REASONABLE ADJUSTMENT and the Legally Aided Client
In October 2005, the Legal Services Commission (LSC) announced that it would meet the reasonable
costs of a British Sign Language interpreter in legally aided cases. Whilst this is clearly good news for legal aid practitioners finding it difficult to meet the cost of their responsibilities under the Disability Discrimination Act 1995, it still leaves unaddressed many similar situations. Duncan Finlyson, a Law Society policy executive in Professional Ethics, looks at the LSC concession and highlights some of the areas where problems might still arise.
Under the provisions of the DDA, all service providers are required to make those reasonable adjustments necessary to enable a disabled client to access their services. Often these will be a once only adjustment to the structure of the premises from which the services are provided – for example, ramps in place of steps. However, in other cases adjustments may be less tangible – for example changes to the way in which clients are interviewed - and may be a recurring cost every time the firm meets the disabled client. Such will be the case, for example, where a client with a hearing impairment requires the services of a British/English Sign Language (BSL) interpreter. Prior to the LSC’s October announcement, the position as to charging for a BSL interpreter had been uncertain.

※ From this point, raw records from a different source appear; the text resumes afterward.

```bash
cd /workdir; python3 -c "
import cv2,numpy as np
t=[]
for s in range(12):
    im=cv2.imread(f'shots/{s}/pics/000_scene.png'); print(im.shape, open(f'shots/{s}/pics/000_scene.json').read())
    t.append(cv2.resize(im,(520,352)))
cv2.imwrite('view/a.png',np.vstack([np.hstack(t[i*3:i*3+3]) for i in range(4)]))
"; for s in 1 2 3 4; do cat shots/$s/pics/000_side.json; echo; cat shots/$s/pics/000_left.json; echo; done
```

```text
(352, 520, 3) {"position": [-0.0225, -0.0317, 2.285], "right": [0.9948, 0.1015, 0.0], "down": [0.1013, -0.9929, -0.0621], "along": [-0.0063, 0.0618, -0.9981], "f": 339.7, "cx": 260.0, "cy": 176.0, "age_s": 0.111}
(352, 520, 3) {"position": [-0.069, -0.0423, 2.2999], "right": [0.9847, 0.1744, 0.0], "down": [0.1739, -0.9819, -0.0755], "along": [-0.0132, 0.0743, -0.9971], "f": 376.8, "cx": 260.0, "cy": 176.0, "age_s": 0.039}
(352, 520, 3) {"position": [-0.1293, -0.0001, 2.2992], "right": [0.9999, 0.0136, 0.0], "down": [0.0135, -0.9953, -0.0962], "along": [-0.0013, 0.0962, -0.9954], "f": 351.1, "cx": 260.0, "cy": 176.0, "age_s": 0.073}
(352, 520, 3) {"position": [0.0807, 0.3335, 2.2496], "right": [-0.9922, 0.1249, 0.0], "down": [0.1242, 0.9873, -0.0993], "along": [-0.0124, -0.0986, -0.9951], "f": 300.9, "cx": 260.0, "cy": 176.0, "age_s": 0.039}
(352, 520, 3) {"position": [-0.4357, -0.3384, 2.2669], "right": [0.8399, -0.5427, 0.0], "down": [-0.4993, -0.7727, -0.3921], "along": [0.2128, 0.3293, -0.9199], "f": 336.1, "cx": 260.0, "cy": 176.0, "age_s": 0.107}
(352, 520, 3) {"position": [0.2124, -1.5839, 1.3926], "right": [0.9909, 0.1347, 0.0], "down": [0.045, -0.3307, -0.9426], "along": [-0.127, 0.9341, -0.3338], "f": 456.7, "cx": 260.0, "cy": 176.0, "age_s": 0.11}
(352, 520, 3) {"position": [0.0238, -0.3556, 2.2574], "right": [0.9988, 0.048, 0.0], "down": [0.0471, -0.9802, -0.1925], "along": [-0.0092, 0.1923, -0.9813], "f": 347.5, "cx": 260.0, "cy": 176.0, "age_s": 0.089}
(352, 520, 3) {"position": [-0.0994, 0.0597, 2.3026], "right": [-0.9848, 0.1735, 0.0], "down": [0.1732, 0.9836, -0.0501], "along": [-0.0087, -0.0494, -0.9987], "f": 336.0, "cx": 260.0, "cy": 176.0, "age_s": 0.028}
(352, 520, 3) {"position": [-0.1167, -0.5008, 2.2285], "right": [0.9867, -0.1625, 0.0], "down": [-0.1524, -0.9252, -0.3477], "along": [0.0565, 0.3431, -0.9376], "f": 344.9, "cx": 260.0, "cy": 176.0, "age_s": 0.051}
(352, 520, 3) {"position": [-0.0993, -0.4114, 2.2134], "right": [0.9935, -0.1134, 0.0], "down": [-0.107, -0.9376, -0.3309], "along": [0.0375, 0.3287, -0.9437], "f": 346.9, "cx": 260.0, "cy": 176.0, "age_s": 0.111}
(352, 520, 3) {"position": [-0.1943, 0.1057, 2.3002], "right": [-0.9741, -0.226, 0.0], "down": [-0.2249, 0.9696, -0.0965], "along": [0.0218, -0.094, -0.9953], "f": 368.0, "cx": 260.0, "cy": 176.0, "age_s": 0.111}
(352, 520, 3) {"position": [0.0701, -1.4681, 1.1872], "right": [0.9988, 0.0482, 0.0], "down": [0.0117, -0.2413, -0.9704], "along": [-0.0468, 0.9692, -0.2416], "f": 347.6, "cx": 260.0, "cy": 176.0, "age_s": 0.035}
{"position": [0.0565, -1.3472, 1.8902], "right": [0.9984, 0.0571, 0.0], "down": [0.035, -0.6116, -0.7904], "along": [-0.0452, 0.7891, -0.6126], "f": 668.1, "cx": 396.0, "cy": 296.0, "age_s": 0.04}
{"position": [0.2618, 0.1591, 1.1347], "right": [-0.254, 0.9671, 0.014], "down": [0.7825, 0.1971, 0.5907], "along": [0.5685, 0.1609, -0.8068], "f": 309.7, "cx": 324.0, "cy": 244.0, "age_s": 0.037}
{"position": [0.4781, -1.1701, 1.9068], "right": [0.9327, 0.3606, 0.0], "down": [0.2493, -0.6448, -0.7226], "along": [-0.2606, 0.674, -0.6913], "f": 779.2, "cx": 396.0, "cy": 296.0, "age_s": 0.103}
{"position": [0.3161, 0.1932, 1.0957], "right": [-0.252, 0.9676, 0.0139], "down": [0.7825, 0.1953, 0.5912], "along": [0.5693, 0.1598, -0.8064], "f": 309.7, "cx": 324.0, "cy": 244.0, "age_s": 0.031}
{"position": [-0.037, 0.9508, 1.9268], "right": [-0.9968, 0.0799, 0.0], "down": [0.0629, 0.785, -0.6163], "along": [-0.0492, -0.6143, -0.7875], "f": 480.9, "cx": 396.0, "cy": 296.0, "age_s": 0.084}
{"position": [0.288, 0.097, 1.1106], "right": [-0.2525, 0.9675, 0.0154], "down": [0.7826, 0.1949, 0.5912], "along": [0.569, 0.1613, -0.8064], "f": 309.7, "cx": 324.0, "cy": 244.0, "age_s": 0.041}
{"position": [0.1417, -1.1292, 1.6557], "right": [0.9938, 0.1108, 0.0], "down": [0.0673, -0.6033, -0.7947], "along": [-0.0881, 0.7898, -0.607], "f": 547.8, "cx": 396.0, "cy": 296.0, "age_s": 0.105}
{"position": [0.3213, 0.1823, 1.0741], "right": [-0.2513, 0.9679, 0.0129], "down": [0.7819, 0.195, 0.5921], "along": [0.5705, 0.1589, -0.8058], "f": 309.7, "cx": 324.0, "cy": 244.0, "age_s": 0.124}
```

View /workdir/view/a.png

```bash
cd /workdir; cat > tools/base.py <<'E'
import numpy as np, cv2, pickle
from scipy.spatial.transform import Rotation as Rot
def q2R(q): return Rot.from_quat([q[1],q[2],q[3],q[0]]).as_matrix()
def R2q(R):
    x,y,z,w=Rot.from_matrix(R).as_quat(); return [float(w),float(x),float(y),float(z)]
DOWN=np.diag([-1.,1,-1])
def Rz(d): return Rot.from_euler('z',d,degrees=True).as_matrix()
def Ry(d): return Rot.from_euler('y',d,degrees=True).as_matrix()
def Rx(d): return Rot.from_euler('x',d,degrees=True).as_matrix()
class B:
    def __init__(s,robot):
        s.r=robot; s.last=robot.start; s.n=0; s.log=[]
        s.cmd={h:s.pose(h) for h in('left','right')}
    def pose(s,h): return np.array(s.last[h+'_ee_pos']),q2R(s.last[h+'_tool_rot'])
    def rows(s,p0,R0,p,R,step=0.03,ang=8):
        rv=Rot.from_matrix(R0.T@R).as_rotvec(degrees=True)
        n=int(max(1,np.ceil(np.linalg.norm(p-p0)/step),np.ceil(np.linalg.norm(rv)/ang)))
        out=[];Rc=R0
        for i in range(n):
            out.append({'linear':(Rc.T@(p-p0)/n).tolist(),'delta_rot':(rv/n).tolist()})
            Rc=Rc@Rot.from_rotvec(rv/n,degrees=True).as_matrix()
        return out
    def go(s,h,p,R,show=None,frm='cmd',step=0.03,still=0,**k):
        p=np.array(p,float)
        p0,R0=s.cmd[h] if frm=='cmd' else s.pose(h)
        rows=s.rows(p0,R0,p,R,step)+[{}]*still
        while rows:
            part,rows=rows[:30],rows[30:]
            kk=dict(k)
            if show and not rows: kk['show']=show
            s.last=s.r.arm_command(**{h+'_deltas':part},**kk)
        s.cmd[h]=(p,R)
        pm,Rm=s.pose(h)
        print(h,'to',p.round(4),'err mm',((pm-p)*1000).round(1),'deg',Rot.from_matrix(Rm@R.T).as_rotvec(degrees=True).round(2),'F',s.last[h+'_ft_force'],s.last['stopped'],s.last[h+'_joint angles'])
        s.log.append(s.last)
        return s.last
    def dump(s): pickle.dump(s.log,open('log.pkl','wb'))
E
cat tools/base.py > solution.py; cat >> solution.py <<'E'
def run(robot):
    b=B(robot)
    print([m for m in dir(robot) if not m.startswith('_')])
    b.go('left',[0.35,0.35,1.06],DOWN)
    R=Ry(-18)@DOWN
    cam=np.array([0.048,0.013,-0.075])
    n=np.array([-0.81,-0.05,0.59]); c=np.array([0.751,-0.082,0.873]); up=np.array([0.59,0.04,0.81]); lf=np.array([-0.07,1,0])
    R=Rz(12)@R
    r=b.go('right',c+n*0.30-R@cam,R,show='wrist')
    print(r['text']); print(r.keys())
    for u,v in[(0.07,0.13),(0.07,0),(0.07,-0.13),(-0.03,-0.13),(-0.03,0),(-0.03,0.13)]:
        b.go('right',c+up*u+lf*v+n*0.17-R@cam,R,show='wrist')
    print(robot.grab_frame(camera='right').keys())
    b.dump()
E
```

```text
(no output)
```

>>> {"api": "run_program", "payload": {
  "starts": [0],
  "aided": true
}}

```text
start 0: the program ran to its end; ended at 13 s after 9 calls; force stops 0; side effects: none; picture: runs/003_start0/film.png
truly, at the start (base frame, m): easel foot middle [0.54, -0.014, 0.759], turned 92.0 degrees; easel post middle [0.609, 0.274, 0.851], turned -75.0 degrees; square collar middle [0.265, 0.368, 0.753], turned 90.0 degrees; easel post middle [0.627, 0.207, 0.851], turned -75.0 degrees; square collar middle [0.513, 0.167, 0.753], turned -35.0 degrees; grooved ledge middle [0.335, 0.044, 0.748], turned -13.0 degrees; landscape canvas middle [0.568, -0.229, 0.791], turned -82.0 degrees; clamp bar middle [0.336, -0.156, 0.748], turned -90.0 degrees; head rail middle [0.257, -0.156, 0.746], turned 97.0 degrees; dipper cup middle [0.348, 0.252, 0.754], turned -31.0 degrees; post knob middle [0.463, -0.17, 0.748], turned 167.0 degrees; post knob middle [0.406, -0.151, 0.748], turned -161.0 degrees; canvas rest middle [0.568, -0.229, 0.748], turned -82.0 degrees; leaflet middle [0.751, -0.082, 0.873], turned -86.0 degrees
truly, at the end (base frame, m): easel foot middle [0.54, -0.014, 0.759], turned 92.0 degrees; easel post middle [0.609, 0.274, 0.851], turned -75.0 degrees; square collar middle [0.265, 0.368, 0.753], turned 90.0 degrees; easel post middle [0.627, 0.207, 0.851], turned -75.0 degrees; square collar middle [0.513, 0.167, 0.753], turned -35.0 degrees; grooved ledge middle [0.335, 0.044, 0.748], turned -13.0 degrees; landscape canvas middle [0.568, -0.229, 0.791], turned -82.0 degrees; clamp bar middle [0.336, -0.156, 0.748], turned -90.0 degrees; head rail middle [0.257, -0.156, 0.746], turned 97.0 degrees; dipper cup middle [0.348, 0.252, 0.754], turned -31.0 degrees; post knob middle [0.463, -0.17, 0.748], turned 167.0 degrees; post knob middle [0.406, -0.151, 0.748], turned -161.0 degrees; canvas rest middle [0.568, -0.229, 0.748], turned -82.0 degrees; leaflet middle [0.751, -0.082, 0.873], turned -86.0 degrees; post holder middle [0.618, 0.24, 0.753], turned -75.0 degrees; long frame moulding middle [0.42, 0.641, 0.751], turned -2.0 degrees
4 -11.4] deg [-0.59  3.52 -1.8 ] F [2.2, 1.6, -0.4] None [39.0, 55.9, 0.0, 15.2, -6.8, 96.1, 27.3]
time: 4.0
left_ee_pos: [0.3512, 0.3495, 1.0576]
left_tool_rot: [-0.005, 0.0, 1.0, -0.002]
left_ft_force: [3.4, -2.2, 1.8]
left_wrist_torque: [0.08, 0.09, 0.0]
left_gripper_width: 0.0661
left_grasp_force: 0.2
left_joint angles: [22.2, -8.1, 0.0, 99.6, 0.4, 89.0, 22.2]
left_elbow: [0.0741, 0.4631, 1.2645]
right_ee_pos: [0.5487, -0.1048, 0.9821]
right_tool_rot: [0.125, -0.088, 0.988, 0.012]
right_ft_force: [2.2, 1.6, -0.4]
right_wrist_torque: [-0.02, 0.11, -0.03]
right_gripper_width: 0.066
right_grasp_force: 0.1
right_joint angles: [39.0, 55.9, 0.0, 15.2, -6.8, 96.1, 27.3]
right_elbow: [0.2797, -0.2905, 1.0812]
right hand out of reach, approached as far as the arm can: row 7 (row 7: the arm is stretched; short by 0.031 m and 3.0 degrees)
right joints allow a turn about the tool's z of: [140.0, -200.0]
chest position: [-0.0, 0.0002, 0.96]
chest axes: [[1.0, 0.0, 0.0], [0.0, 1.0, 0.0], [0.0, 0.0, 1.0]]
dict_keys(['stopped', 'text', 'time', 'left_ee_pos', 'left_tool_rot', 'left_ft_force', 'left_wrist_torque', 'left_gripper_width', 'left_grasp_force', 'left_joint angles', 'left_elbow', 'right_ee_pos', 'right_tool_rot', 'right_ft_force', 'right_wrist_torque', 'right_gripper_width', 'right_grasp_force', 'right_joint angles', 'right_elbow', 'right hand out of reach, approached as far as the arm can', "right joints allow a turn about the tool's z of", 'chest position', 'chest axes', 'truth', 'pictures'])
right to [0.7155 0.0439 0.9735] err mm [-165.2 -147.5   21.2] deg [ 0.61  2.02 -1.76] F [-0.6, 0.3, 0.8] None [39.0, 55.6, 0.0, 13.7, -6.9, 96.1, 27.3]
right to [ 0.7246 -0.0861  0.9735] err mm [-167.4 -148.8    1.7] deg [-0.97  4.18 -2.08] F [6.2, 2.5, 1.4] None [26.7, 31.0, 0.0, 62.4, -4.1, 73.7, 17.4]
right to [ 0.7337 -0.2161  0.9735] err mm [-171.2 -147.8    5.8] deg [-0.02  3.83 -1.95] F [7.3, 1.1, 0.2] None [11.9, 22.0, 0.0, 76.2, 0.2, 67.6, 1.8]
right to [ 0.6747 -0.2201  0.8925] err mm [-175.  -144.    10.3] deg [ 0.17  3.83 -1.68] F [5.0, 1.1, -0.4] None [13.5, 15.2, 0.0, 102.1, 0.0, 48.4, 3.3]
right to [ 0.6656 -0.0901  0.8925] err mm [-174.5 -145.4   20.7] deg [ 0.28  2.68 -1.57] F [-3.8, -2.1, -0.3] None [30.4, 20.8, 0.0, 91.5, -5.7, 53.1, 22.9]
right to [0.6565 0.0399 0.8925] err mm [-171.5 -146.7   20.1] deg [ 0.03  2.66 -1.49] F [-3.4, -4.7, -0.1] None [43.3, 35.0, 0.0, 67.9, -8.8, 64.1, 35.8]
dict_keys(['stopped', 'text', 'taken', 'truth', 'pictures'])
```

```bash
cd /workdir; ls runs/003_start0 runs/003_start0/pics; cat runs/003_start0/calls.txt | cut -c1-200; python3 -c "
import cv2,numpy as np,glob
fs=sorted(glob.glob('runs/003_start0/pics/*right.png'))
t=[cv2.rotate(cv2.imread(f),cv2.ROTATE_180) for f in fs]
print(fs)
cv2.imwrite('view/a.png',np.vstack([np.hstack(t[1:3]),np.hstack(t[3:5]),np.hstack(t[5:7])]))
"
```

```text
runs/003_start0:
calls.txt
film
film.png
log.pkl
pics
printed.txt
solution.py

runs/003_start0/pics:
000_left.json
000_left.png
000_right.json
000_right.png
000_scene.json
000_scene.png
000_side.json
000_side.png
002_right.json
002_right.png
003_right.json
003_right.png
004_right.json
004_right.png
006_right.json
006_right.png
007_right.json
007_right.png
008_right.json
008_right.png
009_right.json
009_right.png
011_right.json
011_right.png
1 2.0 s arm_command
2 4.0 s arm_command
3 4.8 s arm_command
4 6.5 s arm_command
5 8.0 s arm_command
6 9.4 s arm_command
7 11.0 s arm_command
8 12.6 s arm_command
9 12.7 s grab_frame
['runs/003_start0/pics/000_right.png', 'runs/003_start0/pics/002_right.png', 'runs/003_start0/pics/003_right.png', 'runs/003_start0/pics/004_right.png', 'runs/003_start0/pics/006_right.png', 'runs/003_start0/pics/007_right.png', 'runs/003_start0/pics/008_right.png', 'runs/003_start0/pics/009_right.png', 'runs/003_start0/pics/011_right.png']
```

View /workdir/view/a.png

Initially the LSC had covered the cost as a disbursement. However, in cases where the statutory charge arose, this could have led to that cost being payable by the client where money or property was preserved or recovered. This was the situation which arose in Brooks v LSC, where the Cambridge County Court decided that the reasonable cost of a BSL interpreter was an adjustment which the solicitor providing the service should have absorbed, and should not have been charged to the LSC as a disbursement. Further details of this decision can be found in issue 47 of the LSC’s magazine, Focus. Whilst this did not apply to what could be regarded as unreasonable costs of a BSL interpreter, which could still be claimed as a disbursement, no guidance was given as to when the cost became unreasonable, thus resulting in continuing uncertainty. The change which occurred in October 2005 was that the LSC agreed, in the interests of promoting access to justice by "vulnerable members of society", that it would bear both the reasonable and unreasonable costs of a BSL interpreter, or any other language support such as lip speakers, where it was necessary to the matter. In order to ensure costs were not passed on to the assisted person by way of the statutory charge, which would have breached the DDA, firms were asked to keep a separate breakdown of the costs
involved, together with any increased attendance times incurred and, pending further decisions, to
inform the LSC of them in a covering letter or annotation to the claim form.
Whilst this has proved a valuable benefit to firms struggling with the cost of BSL interpreters in legally aided matters, and without wishing in any way to detract from what is an extremely positive step by the LSC, it has not covered all of the problems which arise, for example where:
• the client has a learning disability resulting in appointments taking longer – although note
paragraph 2D-118 of Volume 2 of the LSC Manual which states, in relation to mental health, that "Where additional time has to be spent having regard to the characteristics and/or circumstances of the client, then you may be able to justify extending the financial limit in the circumstances of a particular case"
• the client has mobility problems requiring the solicitor to make a home visit
• the client has a sight impairment necessitating the solicitor having letters and documents froduced in large type or braille.
In each of these an extra cost could be incurred which the solicitor will need to consider absorbing where reasonable. Thus, even where LSC guidance suggests that a solicitor might apply for an extension to a financial limit (as is the case in the above reference to paragraph 2D-118), if there is the possibility that such an extension might affect the statutory charge, then the terms on which the work is provided could be held to be less favourable and the principle in the Brook case apply. Two further issues arise where firms are going to have to be wary of how they deal with costs incurred:
• fixed fee work and
• those cases where they believe the required adjustment not to be reasonable.
In the former the solicitor should perhaps clarify with the LSC whether he or she is to account for the additional cost occasioned by adjusting to the client’s disability or only for that which relates to the work which would have been done had the client not had the disability The solicitor will receive the same amount regardless, but it could affect the amount which the LSC claims under the statutory charge and from the client’s point of view result in an increased liability resulting from the reasonable adjustment.
In the latter case, whether the adjustment is one which is reasonable will be a question of fact and the solicitor should first check with the LSC to ascertain that it is not viewed as one which is reasonable which the solicitor would have to absorb. If it is felt to be unreasonable then the client will need to be advised as to whether the amount is likely to be absorbed by the LSC or passed on to the client should the statutory charge arise Undoubtedly there will be other issues which arise as a result of the interaction of the DDA with the LSC regulations – exacerbated by the continuing financial pressure on solicitors who undertake legal aid cases. In all circumstances, it would be worthwhile for solicitors to think carefully before
passing on the cost of those adjustments.